2005-05-11, 10:39 a.m.
Last week I got my nose pierced, cut my hair short and razored, and dyed it dark. I feel like I'm trying to do something drastic to myself. It still isn't making me feel any better.
On Monday I saw Julio. After my emotional breakdown last Wednesday, he said he wanted to see me following week. I got a call on Friday saying there was a cancelation on Monday in the office that's further away from me, would I like the appointment? I said yes, even though I meant no. I hate driving to that office, and I didn't feel like sitting there told my feelings of wanting to die was something he can't do anything about.

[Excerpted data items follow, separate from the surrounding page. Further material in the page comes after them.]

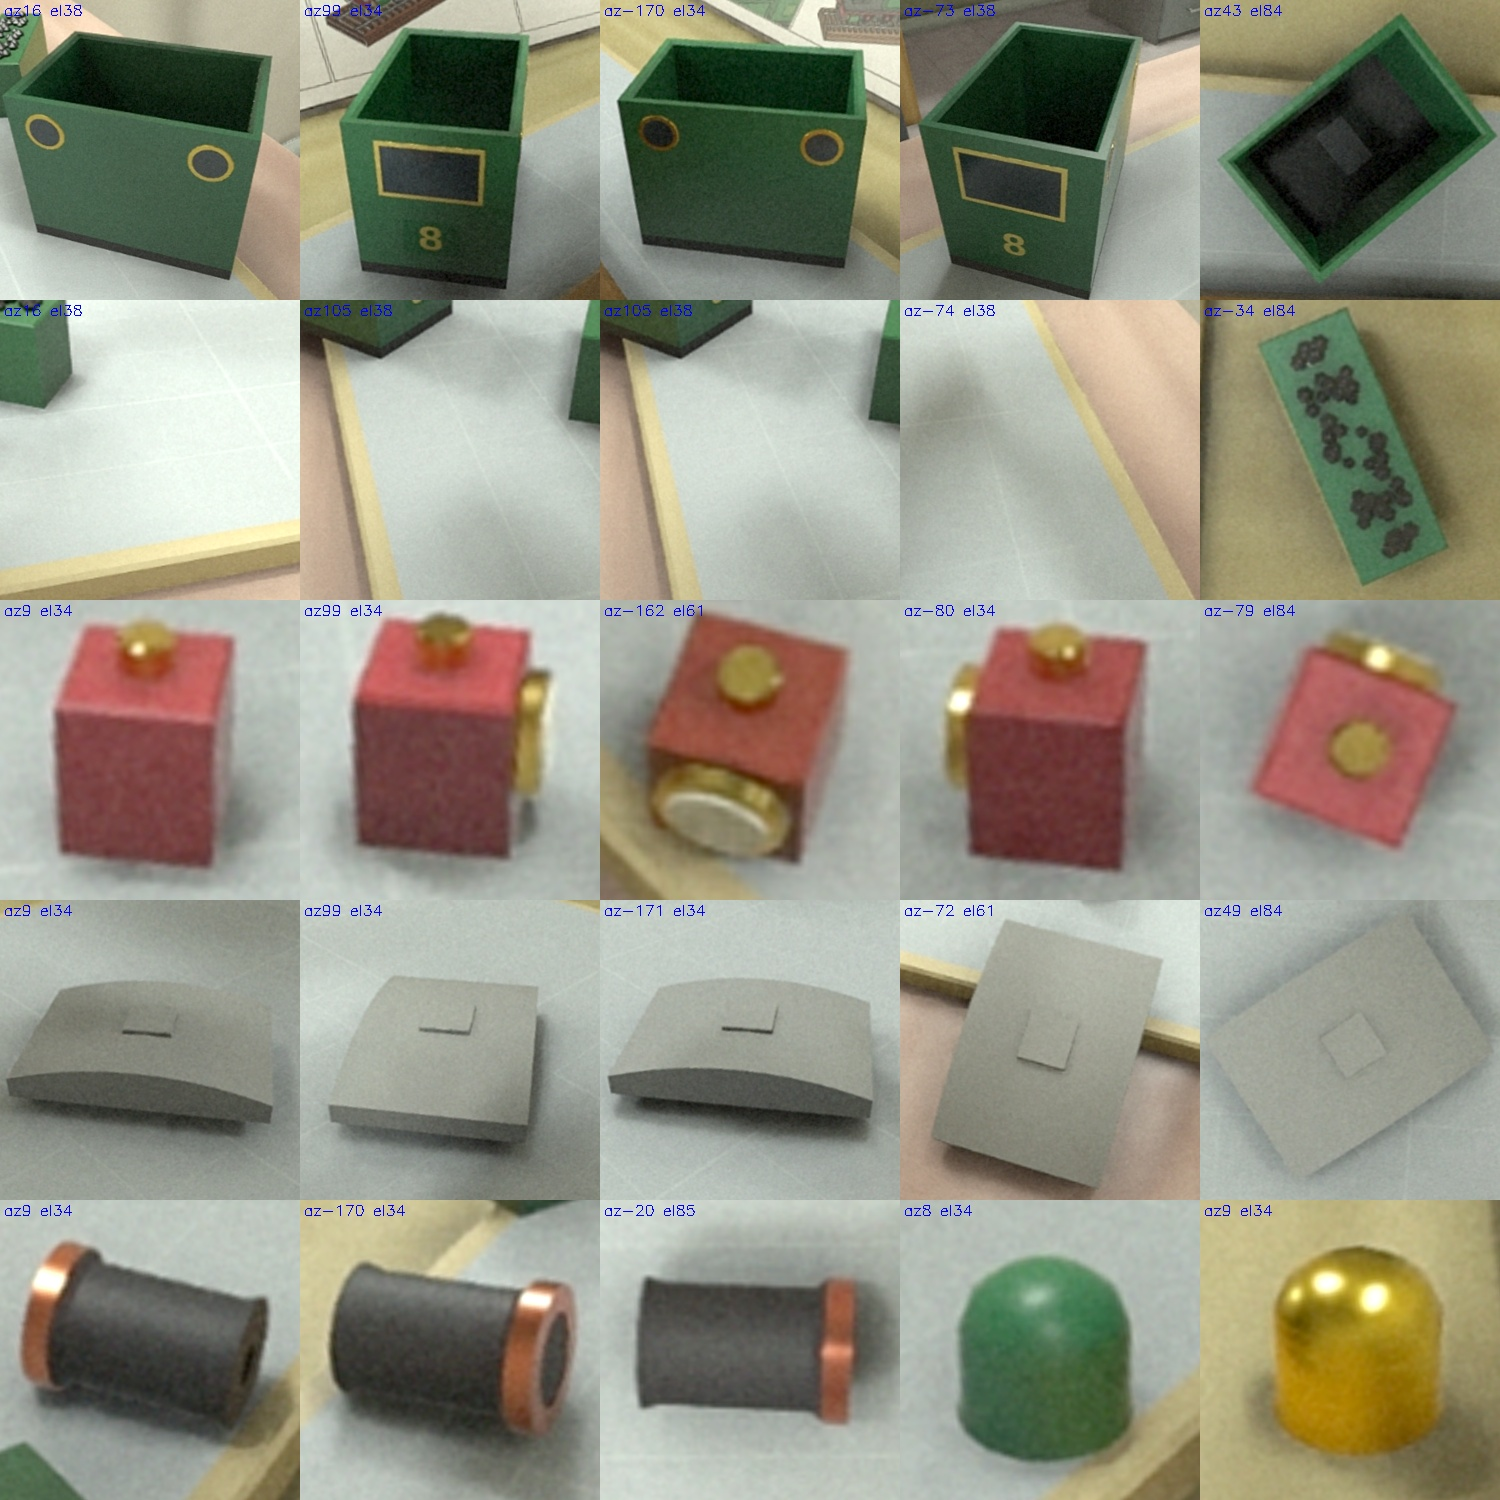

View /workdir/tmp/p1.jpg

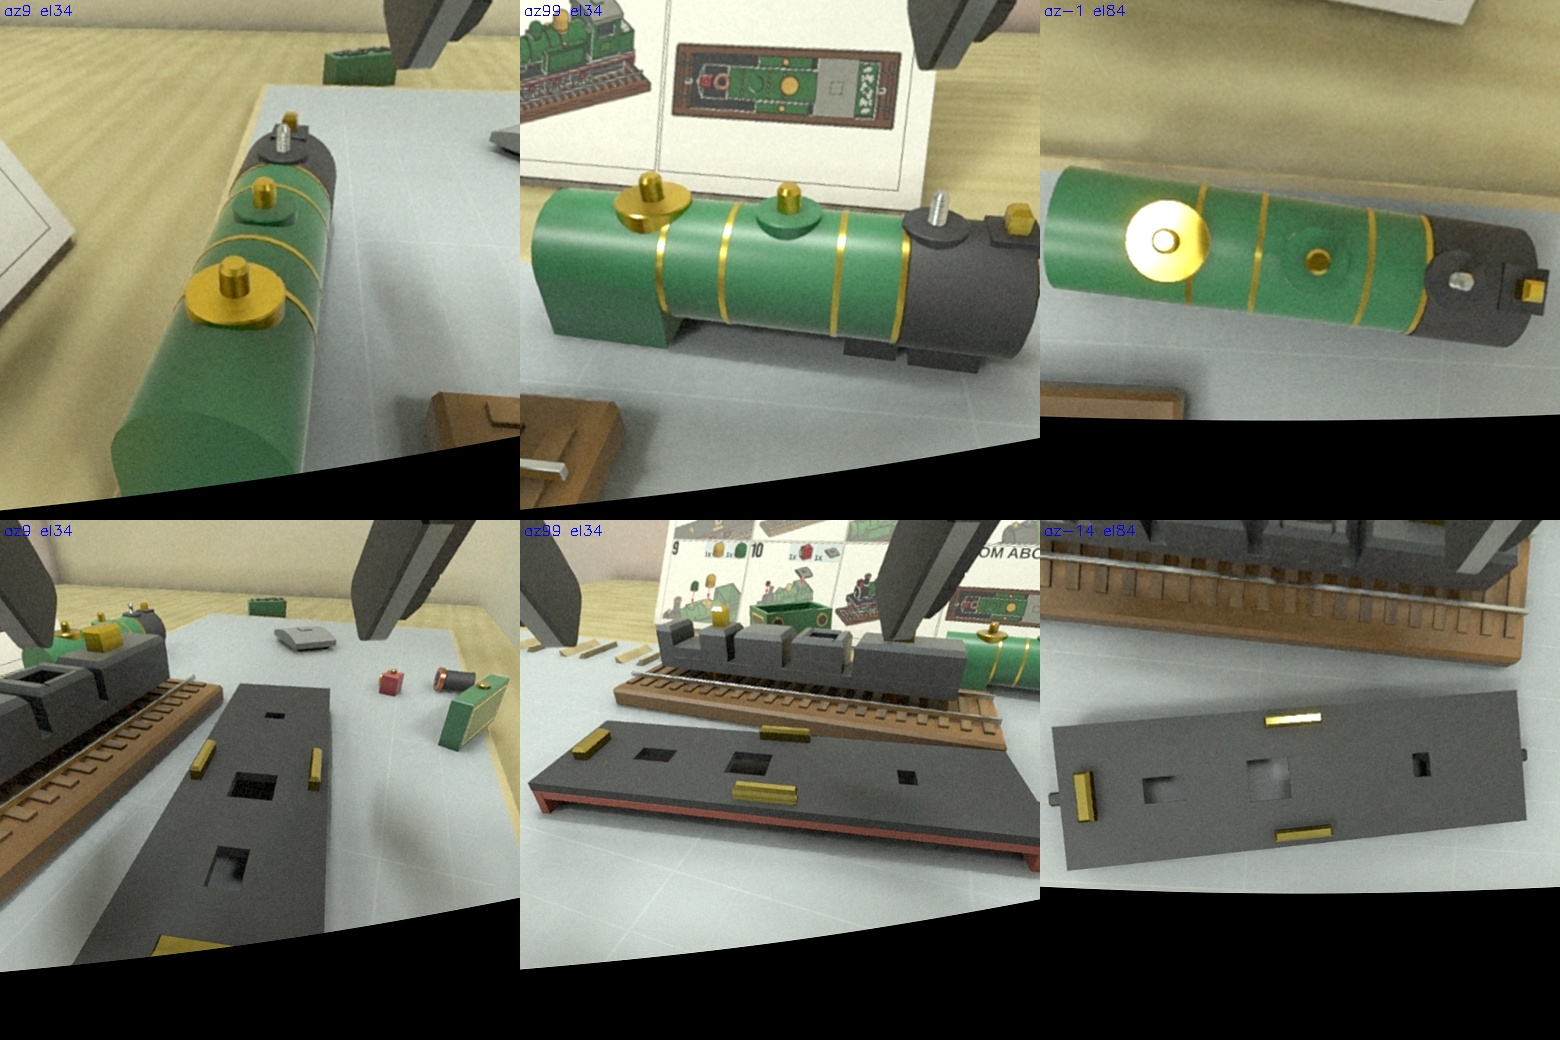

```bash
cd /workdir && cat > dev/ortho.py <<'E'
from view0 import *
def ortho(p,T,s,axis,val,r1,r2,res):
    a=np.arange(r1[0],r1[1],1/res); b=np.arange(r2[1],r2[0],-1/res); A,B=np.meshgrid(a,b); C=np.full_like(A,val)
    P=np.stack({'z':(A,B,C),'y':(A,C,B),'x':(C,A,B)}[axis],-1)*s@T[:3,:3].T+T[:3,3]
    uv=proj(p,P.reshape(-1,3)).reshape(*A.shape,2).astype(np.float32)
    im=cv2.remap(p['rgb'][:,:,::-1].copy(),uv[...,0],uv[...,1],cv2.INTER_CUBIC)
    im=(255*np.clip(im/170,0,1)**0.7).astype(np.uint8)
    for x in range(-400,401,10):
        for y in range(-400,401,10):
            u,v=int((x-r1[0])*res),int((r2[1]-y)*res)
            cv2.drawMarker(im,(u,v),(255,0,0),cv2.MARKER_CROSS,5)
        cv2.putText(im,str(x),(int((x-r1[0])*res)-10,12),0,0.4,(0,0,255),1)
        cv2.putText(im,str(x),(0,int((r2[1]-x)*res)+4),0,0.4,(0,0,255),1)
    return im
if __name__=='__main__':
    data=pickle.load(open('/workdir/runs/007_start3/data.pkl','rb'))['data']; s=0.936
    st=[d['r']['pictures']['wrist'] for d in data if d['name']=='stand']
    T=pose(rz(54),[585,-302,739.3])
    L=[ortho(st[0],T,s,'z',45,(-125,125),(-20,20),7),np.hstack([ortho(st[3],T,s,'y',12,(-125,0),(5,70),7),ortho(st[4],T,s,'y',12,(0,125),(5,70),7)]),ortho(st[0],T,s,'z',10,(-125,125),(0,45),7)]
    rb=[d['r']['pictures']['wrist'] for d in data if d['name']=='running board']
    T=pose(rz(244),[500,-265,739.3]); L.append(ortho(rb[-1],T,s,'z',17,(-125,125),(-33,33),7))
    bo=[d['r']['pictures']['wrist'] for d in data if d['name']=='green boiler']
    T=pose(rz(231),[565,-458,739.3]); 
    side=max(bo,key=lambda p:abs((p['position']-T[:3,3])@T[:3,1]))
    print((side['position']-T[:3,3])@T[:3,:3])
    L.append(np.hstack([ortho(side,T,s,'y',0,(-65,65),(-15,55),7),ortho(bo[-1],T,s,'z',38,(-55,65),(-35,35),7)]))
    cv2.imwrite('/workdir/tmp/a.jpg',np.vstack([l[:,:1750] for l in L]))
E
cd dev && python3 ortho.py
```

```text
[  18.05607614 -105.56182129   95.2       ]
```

When I got to Julio's, after accidently cutting someone off and being flicked off, I felt suffocated. The waiting room felt stuffy and hot. The normal man behind the desk wasn't there, so I sat in there alone. I picked up a book in the waiting room and defaced the inside with "so, why are you in here?" with my green pen. I checked my cell phone clock, and it was 5:10. Paranoid thoughts raced through my head that Julio wasn't was not there and I didnt have an appointment and I drove all the way there for nothing. It was getting very very hot. I went outside the building and sat on a curb trying to calm down, taking quick short breaths. I then went back inside and rode the elevator up and down till someone accompied me. I went back into Julio's office. 5:20. WTF WHERE IS HE. I hugged my knees and told myself I'll wait till 5:30 then I'm leaving. At 5:25, he emerged.
Our appointment was odd. Maybe I got silly because he shot a rubber band at me while he booked his 4:00oclock appt next appt. But as soon as I got into his office, I began to sputter the truth. "I take this pill and this pill and this diet pill and this caffiene pill..."..... "i just HATE my thighs..they're MONSTEROUS" ... "those girls on the message board, it's so sad, they're just STICK thin and they really see themselves as huge. But I'm not like that." Julio laughes. "NO NO. I know it sounds trite. But really, they're really SICK. WAY eating disordered. I'm not like that." Julio gives me a look. "I'M NOT!"
Julio says to me, "Do you ever listen to yourself and just laugh? Or just cringe? Or say what the hell? Or anything?"
I ignore him and continue bantering on "It use to be a lot worse. Before I was like totally obsessing over food all day. Wake up, plan binges, eat and puke at night, and then repeat. Now it's more spontaneous." Julio asks "Are you puking less than?" ..."Erm, well, not really. Now it's twice a day instead of once. But they're smaller. 'mini binges' if you will. So I don't really even think about what i'm doing. It's over before it's started! Really!"
The rest of the appointment Julio hounds me to go meetings. He says he doesn't want to have to look for treatment centers again and he wants to work with me, and he wants me to go to meetings. I know I sounded crazy...but..erm..it's the truth. Really...
That evening, I found out the college group leader's wife was formerly bulimic. The scary thing is that she tells me it will be a struggle for the rest of your life. It will always be a temptation, though less of one for her now. It confirms my hopeless thinking towards recovery. It confirms my "just want to die" mentalitity. I don't want to live in the shadow of bulimia for the rest of my life.
It's 11:00 AM and I'm thinking of making cookie dough to binge and purge on.